Ci si può tuffare nel mondo della scienza e della fisica attraversando le scoperte, le storie dei personaggi, esplorando i limiti della ricerca attuale, anche scoprendo che i concetti che si sono appresi a scuola, magari decine di anni prima, non erano del tutto esatti e che anche l'atomo non è più quello che credevamo.

Può risultare poco lecito chiederci se siamo i soli ad osservare l'universo con le sue leggi e come sia possibile che, con tutte le probabili combinazioni di insuccesso, si sia sviluppata una forma di vita in grado di porsi tale domanda: una risposta esiste e non è teologica.

Porsi domande su concetti apparentemente tangibili come lo scorrere del tempo ci permette di inoltrarci in un mondo completamente diverso da quello che conosciamo, una realtà in cui gli orologi scandiscono tempi diversi ed in cui lo spazio ed il tempo si congiungono per poi distorgersi sotto il peso degli oggetti celesti: la conoscenza profonda di tali meccanismi ci permette oggi, per esempio, di viaggiare comodamente senza cartine stradali.

Non solo la nostra percezione di tempo è limitata ma anche quella di tatto ci trae in inganno perchè ci da la sensazione di essere pieni di materia e che la nostra massa sia qualcosa di farcito: la realtà è che siamo vuoti, quasi completamente, e che la sensazione di riempimento è solo dovuta ad invisibili palline impazzite che muovendosi attorno ad ogni atomo che ci compone, creano uno scudo di cariche elettriche che si oppongono a quelle degli oggetti che afferriamo: così come una moneta fatta girare velocemente attorno al proprio asse ci appare per qualche istante una sfera, anche il mondo che ci circonda appare pieno ai nostri occhi (ma non a quelli di una radiografia).

Ma cos'è che permette all'elettrone di avere tanta energia per muoversi freneticamente e proteggersi con i scudi di potenza negativa? E perchè l'elettrone e le altre particelle nascondono questa energia dietro un imbarazzante duplice comportamento?

Il segreto sicuramente si nasconde tra le pieghe del tessuto spazio-temporale, una trama creata in 14 miliardi di anni partendo da un unico punto dal quale è scaturito l'intero universo, lo spazio ed il tempo stesso; esiste anche una descrizione ormai abbastanza completa di ciò che è stato creato e degli elementi principali che componendosi hanno dato forma all'universo attuale: ma ci sono anche lacune da colmare.

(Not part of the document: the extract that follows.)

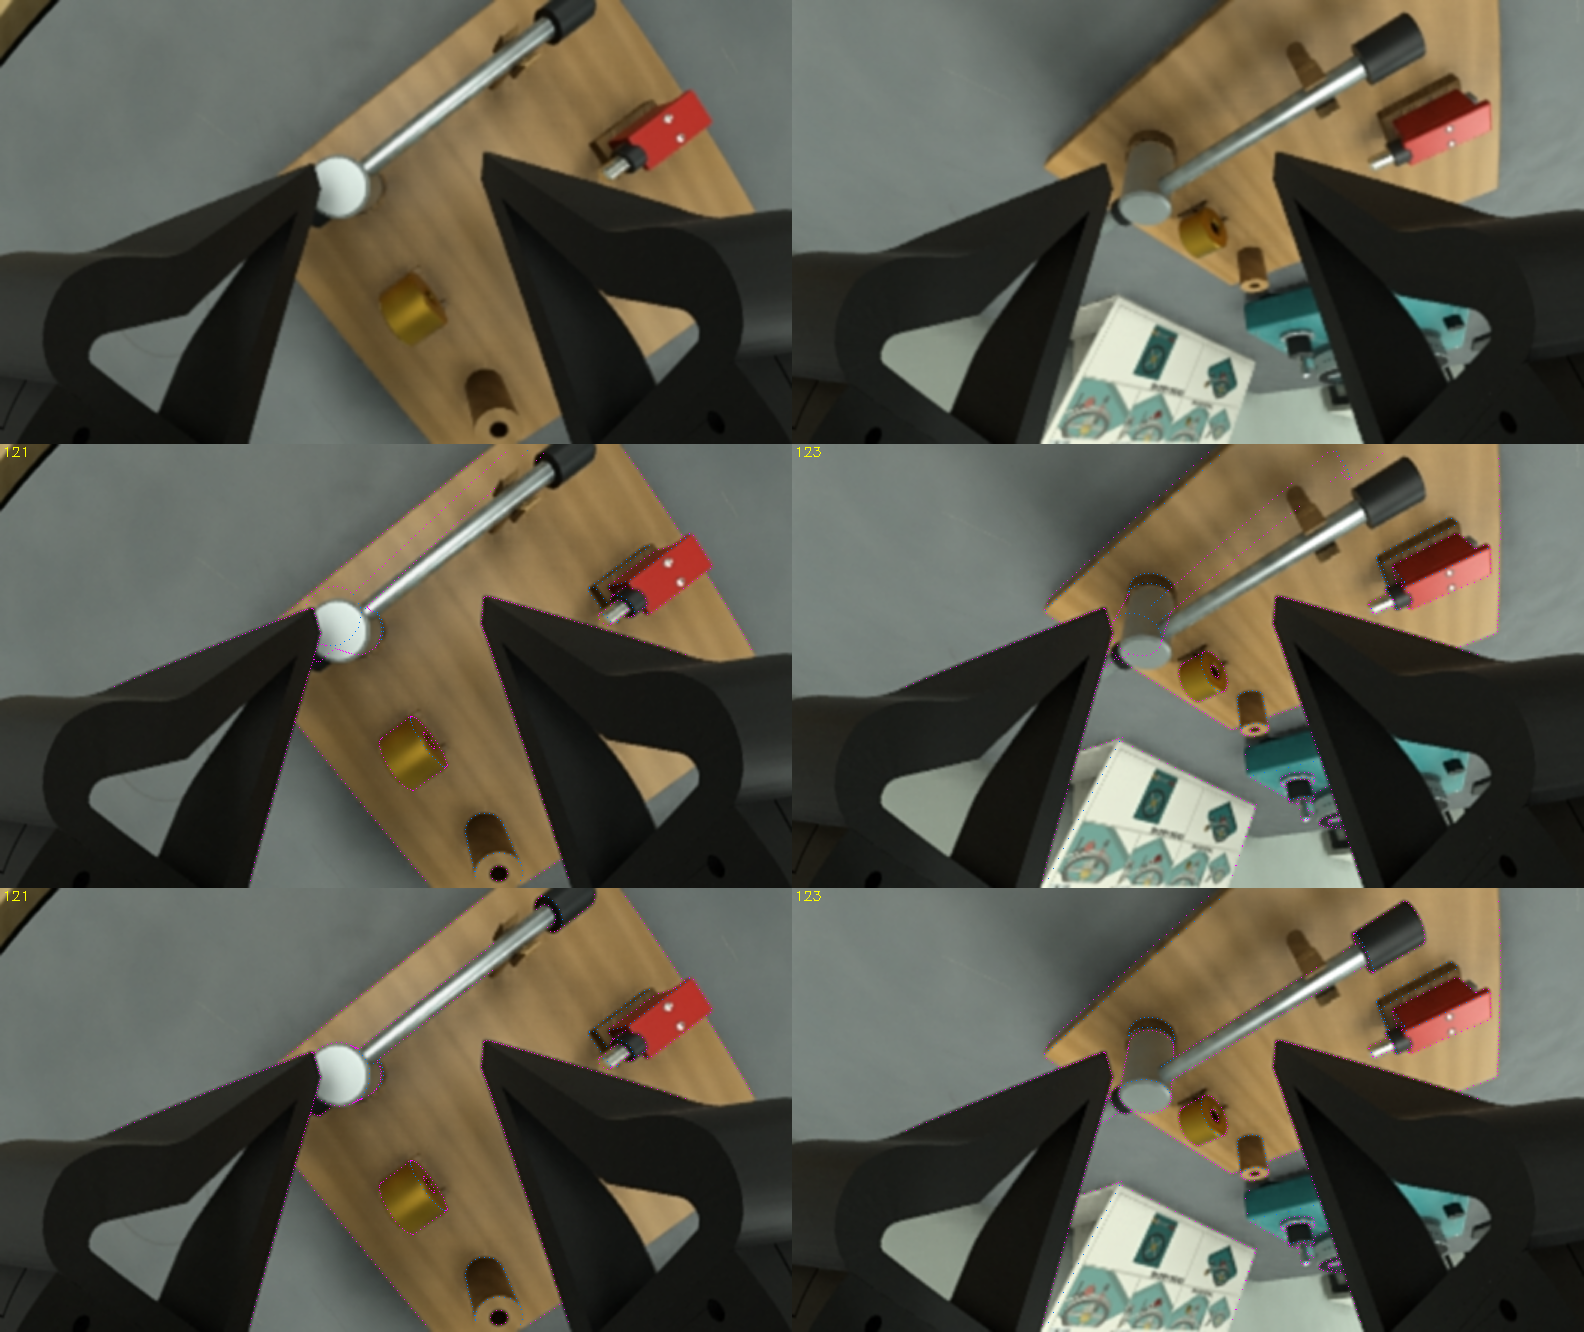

Non sappiamo che cosa ci sia dietro al misterioso principio di non località, secondo il quale esistono connessioni quantistiche che eludono le limitazioni dello spazio-tempo, per teletrasportare informazioni in modo istantaneo da una particella ad un'altra, come se sotto la coperta del tessuto quadridimensionale nel quale si espande l'universo, si trovasse un materasso attraverso il quale si può viaggiare a velocità infinità per raggiungere istantaneamente qualsiasi punto della coperta.

Evidentemente le regole del mondo delle particelle sono diverse da quelle che dobbiamo seguire noi macro-osservatori, ed i nostri limiti sono legati alle infinite connessioni che compongono un pezzo di materia, miriadi di particelle che legandosi insieme perdono alcune loro capacità peculiari, fortunatamente, per dare origine al macro-mondo stabile in cui viviamo.